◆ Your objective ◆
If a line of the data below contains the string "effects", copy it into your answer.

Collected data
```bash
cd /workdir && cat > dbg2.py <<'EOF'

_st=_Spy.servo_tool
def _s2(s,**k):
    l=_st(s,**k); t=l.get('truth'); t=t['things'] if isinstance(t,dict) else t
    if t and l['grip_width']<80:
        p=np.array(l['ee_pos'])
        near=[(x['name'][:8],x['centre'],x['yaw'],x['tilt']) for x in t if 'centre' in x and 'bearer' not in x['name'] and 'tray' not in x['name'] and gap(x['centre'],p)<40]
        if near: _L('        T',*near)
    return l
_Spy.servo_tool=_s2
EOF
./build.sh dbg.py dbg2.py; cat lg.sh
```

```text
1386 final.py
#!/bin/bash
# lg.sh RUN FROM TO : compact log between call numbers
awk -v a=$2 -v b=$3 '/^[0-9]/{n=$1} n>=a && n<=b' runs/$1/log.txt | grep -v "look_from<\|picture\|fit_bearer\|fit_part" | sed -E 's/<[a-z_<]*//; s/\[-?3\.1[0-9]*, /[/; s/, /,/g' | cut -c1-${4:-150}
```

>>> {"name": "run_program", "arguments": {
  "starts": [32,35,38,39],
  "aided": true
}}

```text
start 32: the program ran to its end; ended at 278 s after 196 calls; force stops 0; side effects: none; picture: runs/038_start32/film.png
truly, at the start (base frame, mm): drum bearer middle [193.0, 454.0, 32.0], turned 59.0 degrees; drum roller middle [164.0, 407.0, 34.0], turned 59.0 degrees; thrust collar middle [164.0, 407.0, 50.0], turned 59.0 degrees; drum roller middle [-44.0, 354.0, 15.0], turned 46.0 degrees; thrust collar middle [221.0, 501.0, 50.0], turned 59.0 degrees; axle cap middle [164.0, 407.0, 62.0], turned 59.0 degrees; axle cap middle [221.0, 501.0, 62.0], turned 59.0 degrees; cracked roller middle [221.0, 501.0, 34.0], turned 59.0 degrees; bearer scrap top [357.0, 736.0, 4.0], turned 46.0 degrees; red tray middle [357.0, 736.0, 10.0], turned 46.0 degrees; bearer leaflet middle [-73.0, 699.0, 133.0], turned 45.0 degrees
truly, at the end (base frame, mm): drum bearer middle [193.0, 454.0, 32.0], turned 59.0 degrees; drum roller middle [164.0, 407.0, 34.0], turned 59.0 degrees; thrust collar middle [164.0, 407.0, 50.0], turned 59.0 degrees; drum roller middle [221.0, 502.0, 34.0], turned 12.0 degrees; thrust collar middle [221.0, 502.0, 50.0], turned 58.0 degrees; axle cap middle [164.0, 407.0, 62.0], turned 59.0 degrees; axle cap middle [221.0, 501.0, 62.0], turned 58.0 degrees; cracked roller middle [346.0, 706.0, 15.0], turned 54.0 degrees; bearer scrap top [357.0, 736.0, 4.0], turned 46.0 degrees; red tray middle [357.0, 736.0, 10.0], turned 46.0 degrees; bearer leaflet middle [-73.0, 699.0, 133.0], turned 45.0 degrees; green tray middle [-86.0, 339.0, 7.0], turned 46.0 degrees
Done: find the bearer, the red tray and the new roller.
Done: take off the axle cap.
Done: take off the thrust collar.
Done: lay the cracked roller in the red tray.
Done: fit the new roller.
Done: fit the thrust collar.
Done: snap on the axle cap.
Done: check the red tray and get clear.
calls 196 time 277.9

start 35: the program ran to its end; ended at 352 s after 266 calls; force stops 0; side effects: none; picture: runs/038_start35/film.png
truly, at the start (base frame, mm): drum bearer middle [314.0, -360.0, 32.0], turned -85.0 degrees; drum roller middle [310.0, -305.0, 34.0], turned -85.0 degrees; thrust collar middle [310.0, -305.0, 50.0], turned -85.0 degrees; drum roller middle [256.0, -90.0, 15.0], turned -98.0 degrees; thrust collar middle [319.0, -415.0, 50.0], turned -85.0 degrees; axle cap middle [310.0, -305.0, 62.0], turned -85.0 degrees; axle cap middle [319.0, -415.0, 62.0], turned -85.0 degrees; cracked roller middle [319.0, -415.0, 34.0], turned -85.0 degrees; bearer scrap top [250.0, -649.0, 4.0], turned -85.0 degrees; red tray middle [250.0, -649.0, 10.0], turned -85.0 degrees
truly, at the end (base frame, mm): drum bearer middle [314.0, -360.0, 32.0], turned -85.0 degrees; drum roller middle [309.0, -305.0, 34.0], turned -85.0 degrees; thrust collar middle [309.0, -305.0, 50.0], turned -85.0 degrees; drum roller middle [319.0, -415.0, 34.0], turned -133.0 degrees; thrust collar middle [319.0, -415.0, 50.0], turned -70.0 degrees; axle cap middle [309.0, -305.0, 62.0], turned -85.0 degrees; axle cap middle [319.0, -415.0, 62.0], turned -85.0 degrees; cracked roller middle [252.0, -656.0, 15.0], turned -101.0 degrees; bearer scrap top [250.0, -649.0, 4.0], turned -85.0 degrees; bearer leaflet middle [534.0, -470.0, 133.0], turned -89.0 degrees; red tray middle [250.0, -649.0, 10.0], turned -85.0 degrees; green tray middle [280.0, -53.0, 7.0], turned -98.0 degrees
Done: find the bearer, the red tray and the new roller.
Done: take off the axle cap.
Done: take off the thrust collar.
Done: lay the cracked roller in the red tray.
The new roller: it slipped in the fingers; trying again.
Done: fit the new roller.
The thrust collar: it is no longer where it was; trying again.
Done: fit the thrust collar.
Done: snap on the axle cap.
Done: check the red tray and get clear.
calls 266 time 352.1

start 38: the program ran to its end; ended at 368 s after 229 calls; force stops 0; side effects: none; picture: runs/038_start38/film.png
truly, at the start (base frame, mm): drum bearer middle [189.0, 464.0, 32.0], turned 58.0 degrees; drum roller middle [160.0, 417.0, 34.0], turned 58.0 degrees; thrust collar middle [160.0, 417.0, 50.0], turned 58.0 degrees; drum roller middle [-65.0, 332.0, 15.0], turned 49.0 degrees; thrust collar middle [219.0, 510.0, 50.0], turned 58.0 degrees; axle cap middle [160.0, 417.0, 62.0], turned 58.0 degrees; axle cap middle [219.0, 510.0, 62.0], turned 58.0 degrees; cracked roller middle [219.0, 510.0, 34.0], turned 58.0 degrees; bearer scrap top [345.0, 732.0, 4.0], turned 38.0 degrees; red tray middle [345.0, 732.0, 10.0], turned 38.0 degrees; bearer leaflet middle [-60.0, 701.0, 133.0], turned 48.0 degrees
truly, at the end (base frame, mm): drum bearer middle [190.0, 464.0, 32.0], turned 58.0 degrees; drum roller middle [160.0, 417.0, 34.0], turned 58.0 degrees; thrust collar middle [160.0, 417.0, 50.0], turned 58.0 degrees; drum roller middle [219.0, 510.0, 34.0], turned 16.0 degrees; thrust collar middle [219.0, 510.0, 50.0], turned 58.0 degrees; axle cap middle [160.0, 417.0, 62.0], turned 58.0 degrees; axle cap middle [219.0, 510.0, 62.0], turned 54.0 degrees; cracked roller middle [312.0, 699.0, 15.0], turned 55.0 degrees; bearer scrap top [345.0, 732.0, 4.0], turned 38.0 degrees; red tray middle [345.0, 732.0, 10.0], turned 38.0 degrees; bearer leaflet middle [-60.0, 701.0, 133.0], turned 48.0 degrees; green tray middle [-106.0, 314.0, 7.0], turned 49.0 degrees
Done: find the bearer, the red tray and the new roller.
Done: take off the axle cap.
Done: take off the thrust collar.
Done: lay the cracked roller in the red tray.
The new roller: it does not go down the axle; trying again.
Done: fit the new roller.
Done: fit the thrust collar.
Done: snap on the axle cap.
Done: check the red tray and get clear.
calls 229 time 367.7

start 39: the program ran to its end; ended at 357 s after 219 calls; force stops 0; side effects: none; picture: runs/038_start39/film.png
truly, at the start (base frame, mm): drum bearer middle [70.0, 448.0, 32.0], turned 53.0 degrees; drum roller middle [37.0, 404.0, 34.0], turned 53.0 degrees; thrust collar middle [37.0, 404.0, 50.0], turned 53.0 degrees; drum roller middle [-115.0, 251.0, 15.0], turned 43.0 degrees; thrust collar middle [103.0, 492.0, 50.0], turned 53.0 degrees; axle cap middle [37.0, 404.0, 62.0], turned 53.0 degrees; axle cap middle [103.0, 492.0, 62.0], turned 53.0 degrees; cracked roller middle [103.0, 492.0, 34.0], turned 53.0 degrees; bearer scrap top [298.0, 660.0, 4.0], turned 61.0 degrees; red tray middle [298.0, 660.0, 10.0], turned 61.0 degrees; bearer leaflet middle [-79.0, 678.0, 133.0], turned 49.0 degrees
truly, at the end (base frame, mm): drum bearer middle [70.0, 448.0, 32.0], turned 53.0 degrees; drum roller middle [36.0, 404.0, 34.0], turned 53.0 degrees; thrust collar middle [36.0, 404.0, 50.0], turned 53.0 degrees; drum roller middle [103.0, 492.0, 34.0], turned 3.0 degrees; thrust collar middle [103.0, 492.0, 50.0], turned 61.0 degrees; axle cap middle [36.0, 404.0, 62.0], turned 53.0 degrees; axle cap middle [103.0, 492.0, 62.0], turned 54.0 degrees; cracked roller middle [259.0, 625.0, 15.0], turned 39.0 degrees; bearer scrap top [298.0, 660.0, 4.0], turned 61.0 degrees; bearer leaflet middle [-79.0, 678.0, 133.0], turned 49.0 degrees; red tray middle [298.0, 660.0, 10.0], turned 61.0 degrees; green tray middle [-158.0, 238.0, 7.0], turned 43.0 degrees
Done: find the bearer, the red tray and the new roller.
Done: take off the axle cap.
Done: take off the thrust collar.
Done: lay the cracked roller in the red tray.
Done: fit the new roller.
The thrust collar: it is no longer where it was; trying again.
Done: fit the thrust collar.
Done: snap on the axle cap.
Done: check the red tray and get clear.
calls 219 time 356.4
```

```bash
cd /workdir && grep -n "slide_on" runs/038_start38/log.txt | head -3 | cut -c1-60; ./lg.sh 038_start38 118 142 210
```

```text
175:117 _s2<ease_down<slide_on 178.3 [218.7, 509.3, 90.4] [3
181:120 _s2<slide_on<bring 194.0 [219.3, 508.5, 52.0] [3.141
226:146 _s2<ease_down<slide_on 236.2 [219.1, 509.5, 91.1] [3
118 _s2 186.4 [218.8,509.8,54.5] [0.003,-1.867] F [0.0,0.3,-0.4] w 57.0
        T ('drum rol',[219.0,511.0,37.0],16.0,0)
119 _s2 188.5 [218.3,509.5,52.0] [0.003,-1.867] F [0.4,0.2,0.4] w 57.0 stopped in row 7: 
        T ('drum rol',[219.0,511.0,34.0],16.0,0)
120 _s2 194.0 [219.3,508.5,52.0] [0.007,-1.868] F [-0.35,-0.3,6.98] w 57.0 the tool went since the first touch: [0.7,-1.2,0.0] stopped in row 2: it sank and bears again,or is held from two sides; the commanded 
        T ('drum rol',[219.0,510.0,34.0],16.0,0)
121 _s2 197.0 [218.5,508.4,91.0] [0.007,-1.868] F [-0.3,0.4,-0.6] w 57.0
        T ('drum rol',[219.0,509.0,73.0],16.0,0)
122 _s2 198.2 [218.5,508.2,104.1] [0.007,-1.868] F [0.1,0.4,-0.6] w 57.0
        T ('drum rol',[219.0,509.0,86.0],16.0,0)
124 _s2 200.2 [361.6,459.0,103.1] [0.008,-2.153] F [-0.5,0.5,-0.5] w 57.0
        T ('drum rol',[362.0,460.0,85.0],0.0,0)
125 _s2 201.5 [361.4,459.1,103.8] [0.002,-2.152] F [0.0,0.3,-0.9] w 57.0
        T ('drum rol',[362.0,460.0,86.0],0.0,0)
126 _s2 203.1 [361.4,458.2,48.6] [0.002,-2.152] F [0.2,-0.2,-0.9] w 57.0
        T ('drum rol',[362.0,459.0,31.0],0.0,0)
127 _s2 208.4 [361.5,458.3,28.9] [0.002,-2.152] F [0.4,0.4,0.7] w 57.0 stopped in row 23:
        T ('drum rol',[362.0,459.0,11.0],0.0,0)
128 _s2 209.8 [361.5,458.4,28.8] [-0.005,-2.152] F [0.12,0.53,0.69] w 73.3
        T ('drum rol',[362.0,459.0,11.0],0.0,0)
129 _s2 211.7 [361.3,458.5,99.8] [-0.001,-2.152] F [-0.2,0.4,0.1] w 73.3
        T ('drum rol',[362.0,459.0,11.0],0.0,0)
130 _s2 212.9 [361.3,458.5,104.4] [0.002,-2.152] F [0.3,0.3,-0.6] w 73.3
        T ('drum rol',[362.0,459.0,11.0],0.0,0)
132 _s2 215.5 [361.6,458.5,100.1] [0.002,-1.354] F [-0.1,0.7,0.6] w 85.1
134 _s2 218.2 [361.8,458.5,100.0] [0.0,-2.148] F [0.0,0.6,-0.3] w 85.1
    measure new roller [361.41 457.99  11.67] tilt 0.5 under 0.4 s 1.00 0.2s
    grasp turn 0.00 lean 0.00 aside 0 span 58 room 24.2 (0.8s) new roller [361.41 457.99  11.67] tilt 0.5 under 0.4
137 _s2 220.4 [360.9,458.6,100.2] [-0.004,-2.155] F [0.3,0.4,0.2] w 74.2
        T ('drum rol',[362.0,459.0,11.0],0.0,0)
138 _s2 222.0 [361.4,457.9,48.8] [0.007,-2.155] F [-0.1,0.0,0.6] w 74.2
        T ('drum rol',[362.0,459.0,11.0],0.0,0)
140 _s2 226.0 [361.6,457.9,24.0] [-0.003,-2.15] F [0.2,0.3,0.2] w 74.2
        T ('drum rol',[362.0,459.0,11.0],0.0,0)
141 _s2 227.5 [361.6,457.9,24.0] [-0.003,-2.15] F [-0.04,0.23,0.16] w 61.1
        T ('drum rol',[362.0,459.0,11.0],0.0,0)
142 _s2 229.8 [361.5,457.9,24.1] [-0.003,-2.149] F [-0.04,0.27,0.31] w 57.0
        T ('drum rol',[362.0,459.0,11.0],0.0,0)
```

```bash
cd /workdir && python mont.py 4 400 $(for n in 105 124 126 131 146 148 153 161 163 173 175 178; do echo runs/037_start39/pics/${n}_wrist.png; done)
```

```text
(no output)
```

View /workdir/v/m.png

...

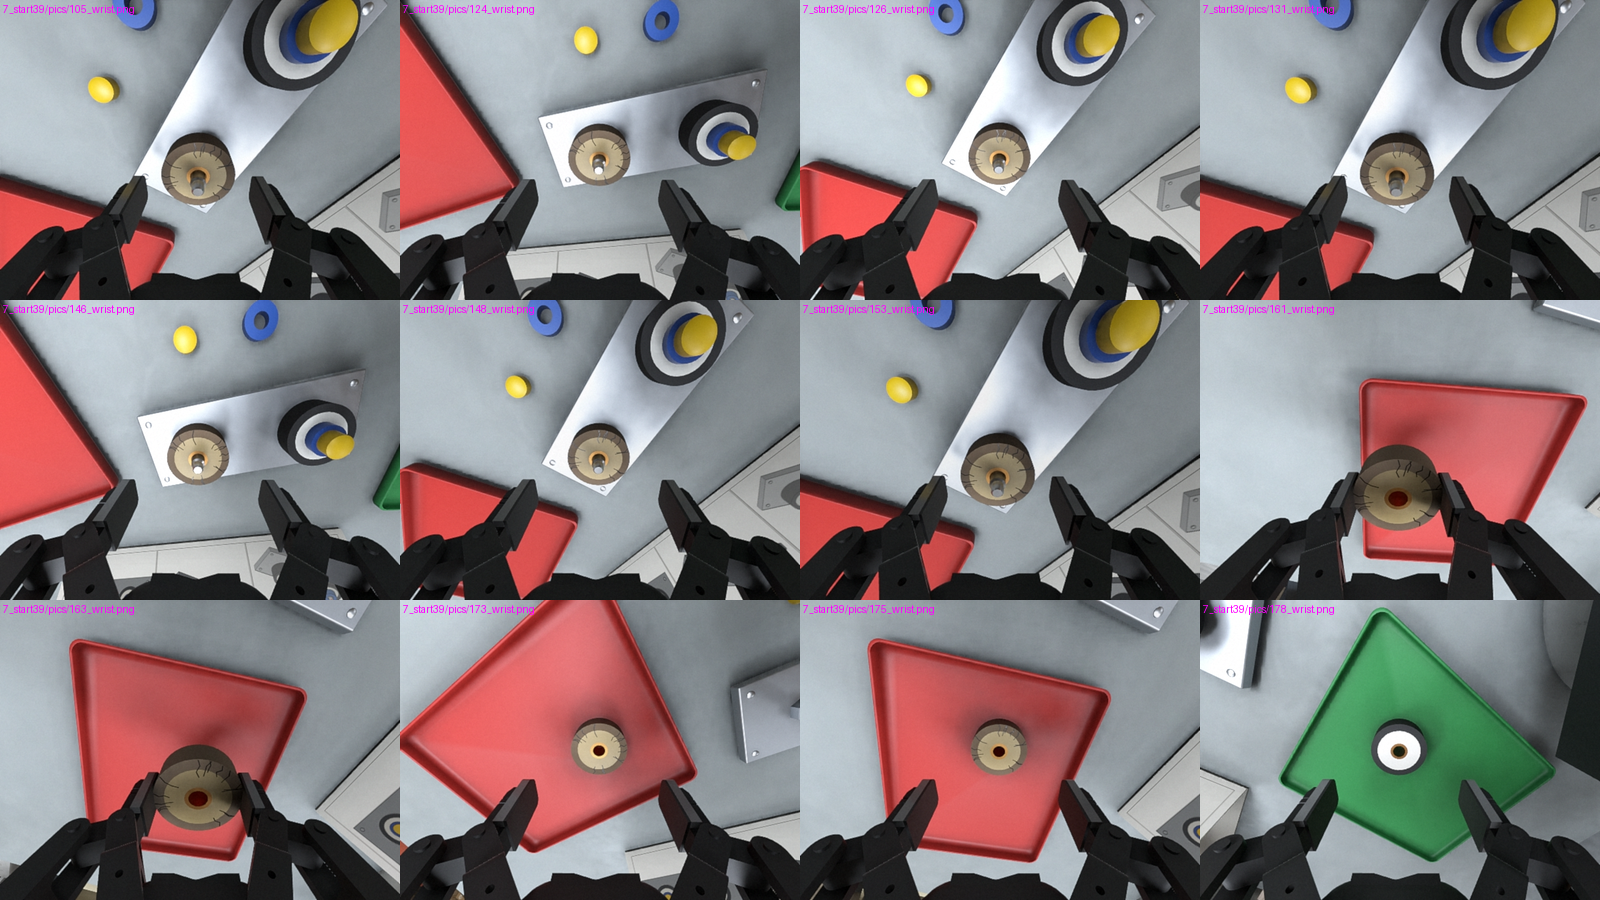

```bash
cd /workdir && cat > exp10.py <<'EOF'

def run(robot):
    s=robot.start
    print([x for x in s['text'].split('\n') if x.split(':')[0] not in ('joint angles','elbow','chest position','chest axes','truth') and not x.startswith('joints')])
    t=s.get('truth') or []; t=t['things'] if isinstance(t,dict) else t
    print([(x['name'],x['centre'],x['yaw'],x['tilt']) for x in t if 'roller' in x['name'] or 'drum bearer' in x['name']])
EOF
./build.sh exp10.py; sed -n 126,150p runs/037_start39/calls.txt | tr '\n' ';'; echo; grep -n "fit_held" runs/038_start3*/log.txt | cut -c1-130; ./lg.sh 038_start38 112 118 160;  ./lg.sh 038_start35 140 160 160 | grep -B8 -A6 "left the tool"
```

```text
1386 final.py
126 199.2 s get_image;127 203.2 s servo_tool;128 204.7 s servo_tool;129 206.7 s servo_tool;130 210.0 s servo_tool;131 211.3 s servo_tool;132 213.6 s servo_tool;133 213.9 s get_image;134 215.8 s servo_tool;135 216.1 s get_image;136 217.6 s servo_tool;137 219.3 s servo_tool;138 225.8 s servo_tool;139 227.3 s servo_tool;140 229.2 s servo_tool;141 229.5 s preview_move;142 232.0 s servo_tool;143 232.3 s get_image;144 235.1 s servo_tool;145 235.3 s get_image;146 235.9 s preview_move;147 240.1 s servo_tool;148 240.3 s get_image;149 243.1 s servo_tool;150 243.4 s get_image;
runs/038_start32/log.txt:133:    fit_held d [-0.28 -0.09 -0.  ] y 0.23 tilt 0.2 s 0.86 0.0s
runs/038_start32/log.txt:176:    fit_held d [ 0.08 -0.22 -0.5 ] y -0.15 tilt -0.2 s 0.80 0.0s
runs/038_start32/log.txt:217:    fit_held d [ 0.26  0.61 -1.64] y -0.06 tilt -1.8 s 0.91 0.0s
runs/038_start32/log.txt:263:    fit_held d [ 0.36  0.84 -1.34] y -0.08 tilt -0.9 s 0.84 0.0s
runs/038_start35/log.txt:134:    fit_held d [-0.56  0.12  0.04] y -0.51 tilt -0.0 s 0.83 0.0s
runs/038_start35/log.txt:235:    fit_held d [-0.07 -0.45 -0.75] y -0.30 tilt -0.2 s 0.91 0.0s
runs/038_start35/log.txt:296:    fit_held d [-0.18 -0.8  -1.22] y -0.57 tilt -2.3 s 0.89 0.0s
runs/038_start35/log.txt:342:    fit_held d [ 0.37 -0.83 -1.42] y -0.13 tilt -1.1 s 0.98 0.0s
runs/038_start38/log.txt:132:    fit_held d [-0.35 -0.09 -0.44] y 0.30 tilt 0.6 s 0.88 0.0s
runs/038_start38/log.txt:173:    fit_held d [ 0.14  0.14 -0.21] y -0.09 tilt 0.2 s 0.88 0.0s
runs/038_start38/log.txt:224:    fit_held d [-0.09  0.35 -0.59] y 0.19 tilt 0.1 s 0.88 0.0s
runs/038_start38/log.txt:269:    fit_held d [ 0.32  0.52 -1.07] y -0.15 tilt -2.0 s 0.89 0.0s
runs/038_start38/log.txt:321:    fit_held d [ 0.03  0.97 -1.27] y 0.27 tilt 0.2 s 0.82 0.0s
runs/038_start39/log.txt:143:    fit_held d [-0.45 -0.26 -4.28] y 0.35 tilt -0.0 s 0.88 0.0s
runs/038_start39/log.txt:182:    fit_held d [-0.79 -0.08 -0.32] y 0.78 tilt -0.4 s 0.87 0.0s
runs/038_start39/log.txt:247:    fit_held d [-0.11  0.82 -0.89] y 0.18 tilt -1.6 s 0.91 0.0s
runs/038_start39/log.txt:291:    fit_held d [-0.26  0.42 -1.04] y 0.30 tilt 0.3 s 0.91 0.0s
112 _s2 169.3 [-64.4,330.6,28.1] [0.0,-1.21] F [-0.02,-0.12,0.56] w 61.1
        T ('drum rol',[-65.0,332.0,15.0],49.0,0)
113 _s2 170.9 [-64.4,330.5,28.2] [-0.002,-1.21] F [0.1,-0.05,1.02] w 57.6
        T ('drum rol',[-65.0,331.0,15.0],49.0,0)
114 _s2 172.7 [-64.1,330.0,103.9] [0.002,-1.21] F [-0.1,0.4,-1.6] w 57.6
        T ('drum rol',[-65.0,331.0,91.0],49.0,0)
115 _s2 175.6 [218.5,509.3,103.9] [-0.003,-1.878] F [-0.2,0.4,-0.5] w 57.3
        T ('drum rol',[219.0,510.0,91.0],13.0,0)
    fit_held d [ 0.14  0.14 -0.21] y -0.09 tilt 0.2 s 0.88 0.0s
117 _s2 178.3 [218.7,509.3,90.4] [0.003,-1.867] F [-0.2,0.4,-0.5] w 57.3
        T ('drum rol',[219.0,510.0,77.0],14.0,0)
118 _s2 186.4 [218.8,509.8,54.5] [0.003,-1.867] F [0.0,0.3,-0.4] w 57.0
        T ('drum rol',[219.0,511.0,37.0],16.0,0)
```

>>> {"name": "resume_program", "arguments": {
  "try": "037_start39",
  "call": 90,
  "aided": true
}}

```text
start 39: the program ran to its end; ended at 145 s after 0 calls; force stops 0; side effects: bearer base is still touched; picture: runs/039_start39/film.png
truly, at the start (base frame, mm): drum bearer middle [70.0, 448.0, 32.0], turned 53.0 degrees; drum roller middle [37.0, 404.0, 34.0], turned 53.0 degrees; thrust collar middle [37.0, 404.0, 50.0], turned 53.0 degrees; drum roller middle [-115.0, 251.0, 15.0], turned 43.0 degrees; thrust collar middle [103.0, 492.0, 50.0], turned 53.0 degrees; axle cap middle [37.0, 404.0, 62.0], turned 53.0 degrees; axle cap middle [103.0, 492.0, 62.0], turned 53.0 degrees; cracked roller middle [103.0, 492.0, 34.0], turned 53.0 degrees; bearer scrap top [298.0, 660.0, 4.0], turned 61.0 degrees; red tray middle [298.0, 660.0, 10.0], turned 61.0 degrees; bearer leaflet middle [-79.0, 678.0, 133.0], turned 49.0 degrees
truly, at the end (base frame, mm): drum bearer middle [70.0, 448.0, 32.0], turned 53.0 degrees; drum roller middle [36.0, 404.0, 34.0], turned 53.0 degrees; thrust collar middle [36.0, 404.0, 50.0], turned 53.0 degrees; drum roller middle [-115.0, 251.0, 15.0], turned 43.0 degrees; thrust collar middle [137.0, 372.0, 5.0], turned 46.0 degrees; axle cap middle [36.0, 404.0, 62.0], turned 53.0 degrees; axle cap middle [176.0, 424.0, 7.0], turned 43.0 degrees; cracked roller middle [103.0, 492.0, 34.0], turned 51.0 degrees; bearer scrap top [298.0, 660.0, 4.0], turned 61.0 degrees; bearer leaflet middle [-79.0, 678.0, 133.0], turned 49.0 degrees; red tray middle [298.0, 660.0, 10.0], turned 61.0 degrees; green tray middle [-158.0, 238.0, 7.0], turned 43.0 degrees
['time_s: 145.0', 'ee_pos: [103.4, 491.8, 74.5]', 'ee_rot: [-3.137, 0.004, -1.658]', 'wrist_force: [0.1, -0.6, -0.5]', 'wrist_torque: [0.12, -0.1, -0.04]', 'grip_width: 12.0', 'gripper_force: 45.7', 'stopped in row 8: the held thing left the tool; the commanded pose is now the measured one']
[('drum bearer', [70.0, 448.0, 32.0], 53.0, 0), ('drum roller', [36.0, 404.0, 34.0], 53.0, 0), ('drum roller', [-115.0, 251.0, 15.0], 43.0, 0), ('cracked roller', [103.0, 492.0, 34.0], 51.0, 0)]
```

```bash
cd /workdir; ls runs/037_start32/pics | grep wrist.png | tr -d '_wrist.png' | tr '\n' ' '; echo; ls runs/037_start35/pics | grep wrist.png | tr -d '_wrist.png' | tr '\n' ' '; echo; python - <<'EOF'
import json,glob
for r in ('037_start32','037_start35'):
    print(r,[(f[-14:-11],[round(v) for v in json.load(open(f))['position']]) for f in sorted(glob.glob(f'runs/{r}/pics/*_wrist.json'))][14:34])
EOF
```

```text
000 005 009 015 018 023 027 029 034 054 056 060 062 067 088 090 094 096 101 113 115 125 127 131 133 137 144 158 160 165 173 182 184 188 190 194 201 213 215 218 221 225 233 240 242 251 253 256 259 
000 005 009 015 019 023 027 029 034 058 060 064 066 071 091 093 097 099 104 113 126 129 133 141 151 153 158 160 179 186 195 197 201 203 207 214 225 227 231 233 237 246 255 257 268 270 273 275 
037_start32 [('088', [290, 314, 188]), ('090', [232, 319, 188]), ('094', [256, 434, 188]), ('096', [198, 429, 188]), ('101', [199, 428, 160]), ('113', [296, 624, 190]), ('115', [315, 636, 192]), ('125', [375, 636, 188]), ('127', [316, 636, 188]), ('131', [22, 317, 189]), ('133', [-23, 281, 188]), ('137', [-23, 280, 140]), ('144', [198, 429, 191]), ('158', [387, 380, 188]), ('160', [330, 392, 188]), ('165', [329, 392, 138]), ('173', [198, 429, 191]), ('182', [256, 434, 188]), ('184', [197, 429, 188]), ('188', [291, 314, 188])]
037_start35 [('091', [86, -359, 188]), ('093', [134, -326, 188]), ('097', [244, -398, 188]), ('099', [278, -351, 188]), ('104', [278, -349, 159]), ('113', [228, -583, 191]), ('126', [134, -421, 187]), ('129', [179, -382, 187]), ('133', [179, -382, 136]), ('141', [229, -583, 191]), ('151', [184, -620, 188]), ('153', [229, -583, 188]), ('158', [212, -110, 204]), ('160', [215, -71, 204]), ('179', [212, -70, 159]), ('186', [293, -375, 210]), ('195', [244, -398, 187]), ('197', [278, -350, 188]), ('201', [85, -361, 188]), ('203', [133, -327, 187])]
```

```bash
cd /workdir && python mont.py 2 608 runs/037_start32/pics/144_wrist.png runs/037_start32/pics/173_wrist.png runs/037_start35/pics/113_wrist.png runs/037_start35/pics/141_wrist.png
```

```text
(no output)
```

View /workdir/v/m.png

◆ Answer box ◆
start 32: the program ran to its end; ended at 278 s after 196 calls; force stops 0; side effects: none; picture: runs/038_start32/film.png
start 35: the program ran to its end; ended at 352 s after 266 calls; force stops 0; side effects: none; picture: runs/038_start35/film.png
start 38: the program ran to its end; ended at 368 s after 229 calls; force stops 0; side effects: none; picture: runs/038_start38/film.png
start 39: the program ran to its end; ended at 357 s after 219 calls; force stops 0; side effects: none; picture: runs/038_start39/film.png
start 39: the program ran to its end; ended at 145 s after 0 calls; force stops 0; side effects: bearer base is still touched; picture: runs/039_start39/film.png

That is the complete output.